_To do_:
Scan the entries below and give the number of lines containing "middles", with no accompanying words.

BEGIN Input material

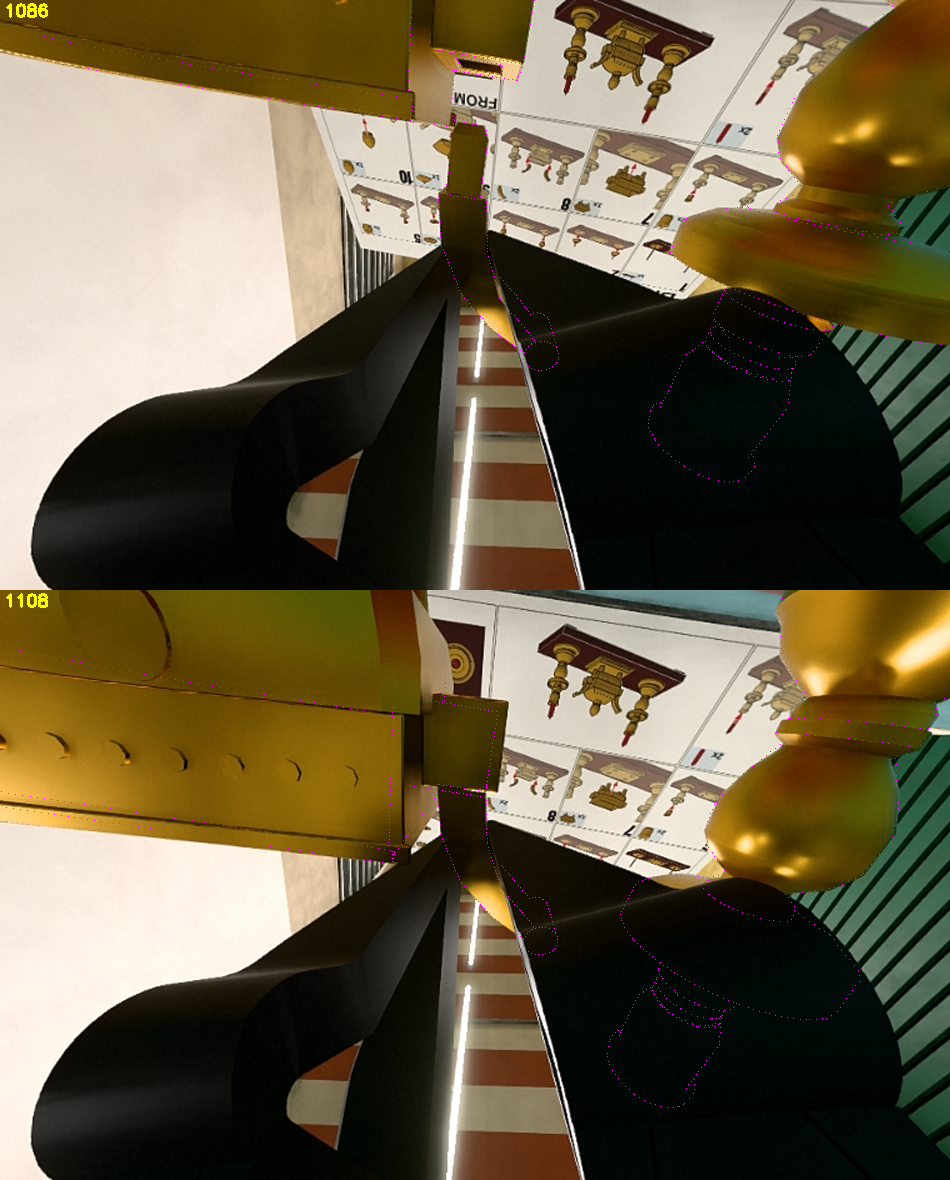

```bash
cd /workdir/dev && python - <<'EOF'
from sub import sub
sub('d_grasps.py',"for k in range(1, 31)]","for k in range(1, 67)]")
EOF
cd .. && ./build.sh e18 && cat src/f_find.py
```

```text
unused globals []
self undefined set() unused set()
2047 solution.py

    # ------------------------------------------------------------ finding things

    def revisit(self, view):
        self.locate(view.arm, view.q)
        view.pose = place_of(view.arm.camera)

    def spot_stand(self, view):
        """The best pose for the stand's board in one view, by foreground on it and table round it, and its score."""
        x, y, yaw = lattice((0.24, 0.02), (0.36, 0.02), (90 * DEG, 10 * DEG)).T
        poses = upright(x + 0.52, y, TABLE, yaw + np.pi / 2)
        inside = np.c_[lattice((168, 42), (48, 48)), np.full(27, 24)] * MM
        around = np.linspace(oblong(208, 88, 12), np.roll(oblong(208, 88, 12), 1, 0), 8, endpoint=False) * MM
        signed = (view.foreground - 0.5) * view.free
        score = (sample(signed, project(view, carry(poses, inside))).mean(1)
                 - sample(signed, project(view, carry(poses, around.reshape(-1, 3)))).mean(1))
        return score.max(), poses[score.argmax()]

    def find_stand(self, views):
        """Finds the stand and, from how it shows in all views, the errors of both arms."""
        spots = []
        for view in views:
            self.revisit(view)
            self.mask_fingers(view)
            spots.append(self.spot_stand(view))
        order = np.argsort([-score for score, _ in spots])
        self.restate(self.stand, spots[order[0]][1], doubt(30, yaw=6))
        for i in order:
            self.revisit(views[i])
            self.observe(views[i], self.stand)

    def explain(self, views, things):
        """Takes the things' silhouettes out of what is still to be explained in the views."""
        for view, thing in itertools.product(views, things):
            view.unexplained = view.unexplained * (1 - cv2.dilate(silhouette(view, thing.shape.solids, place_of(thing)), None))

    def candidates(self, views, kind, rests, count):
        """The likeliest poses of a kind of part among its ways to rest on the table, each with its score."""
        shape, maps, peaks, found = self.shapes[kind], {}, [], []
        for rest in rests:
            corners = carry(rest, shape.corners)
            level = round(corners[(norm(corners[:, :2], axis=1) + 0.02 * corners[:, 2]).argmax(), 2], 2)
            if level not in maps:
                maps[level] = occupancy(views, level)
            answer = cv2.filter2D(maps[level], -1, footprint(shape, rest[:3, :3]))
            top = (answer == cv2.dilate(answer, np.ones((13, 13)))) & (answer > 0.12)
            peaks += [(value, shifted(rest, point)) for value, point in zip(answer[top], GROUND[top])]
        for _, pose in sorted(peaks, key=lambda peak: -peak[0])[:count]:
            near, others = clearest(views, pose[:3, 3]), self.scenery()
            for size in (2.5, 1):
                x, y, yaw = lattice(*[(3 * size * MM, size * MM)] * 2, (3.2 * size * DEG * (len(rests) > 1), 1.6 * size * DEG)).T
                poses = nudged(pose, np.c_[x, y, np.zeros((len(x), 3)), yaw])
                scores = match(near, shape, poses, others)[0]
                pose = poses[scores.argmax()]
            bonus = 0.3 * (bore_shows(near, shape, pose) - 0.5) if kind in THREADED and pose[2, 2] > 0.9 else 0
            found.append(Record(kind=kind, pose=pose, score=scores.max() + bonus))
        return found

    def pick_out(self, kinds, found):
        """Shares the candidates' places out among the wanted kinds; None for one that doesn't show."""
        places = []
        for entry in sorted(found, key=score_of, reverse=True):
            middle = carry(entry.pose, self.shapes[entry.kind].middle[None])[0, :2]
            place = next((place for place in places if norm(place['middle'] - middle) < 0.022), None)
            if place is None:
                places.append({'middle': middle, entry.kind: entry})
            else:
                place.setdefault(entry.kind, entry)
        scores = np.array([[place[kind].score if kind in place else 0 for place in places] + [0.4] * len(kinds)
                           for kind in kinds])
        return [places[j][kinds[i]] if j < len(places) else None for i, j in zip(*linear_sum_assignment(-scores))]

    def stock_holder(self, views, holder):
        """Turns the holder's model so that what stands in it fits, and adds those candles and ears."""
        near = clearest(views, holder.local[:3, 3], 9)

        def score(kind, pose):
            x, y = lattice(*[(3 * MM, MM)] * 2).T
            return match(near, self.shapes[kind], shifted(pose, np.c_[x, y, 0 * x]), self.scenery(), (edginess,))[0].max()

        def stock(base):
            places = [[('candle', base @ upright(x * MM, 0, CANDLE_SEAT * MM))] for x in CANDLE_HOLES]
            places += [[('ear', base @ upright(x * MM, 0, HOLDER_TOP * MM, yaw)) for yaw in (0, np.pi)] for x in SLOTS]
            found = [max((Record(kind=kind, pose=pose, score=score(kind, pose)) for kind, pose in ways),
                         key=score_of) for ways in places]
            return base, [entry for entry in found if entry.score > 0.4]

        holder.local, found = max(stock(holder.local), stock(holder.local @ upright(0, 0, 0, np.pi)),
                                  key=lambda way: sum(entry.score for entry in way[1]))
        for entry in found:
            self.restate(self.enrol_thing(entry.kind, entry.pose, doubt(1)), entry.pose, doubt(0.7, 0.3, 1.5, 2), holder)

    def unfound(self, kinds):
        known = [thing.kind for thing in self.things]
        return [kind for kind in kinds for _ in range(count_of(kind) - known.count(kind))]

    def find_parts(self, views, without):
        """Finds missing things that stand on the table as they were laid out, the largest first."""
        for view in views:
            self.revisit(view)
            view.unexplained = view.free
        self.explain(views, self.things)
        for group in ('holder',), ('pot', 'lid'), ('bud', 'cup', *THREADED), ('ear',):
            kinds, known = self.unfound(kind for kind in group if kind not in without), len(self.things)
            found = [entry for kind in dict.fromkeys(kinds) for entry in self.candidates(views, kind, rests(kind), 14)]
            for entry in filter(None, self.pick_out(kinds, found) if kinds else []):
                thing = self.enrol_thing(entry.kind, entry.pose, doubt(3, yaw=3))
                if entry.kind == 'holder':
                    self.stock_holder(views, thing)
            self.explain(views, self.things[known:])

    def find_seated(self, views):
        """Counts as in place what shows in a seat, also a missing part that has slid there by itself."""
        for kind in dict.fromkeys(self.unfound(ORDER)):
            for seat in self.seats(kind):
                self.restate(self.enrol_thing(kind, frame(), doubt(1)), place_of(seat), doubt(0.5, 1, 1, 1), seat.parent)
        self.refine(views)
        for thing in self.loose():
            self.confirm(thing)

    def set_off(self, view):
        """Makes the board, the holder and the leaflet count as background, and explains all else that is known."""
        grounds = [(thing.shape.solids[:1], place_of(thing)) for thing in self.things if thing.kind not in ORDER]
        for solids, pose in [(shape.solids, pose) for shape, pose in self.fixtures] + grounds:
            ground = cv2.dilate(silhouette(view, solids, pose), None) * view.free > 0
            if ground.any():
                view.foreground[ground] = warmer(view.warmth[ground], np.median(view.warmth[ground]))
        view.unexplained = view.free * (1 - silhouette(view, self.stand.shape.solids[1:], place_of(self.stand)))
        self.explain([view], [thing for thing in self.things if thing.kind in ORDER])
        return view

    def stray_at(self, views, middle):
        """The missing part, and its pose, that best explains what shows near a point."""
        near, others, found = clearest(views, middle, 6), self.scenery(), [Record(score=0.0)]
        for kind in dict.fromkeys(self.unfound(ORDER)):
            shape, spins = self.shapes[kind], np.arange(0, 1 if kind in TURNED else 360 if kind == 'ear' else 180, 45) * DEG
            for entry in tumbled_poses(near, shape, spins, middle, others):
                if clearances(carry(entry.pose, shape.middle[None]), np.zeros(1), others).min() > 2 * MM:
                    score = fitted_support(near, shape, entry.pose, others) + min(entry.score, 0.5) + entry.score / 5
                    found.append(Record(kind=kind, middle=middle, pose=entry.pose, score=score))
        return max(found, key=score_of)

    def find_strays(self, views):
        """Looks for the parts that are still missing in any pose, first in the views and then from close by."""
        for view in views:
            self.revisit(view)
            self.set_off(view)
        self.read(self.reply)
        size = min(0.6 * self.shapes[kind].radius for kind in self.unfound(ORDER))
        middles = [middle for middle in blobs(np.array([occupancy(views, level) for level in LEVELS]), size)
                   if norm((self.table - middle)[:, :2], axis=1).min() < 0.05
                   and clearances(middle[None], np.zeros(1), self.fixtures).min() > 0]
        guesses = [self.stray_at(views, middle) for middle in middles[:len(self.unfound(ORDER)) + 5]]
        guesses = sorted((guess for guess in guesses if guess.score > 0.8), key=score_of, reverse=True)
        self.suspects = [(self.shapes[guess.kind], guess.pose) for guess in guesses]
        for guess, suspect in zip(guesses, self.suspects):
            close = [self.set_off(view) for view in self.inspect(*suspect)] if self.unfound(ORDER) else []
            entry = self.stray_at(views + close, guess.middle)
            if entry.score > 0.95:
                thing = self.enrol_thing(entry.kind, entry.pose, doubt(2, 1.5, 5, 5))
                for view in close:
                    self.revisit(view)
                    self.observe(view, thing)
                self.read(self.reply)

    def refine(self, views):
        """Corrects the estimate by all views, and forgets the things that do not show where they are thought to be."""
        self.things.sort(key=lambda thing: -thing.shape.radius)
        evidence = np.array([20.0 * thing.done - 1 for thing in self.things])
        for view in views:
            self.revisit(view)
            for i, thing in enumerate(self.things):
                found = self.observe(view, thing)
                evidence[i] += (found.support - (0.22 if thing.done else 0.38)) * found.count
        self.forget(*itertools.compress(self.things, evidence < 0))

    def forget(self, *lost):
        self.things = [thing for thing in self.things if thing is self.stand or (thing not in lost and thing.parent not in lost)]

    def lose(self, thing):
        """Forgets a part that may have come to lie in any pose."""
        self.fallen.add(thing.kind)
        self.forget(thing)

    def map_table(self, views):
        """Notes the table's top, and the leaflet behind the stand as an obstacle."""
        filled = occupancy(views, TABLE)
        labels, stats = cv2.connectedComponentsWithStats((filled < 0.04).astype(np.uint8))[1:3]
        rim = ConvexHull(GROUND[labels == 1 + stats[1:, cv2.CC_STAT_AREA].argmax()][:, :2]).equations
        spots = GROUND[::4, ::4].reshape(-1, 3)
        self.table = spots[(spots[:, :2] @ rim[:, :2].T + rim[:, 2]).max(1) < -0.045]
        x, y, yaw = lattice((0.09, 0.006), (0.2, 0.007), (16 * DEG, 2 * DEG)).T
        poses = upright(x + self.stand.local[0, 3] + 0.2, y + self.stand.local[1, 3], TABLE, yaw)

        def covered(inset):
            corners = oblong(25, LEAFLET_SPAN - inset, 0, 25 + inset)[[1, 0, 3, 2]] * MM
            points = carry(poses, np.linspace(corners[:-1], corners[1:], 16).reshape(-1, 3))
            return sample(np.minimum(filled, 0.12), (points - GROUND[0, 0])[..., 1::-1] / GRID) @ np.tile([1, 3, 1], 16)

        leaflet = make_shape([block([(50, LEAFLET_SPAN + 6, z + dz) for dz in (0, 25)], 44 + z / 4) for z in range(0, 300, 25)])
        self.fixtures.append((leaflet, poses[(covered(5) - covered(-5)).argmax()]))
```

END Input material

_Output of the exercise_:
2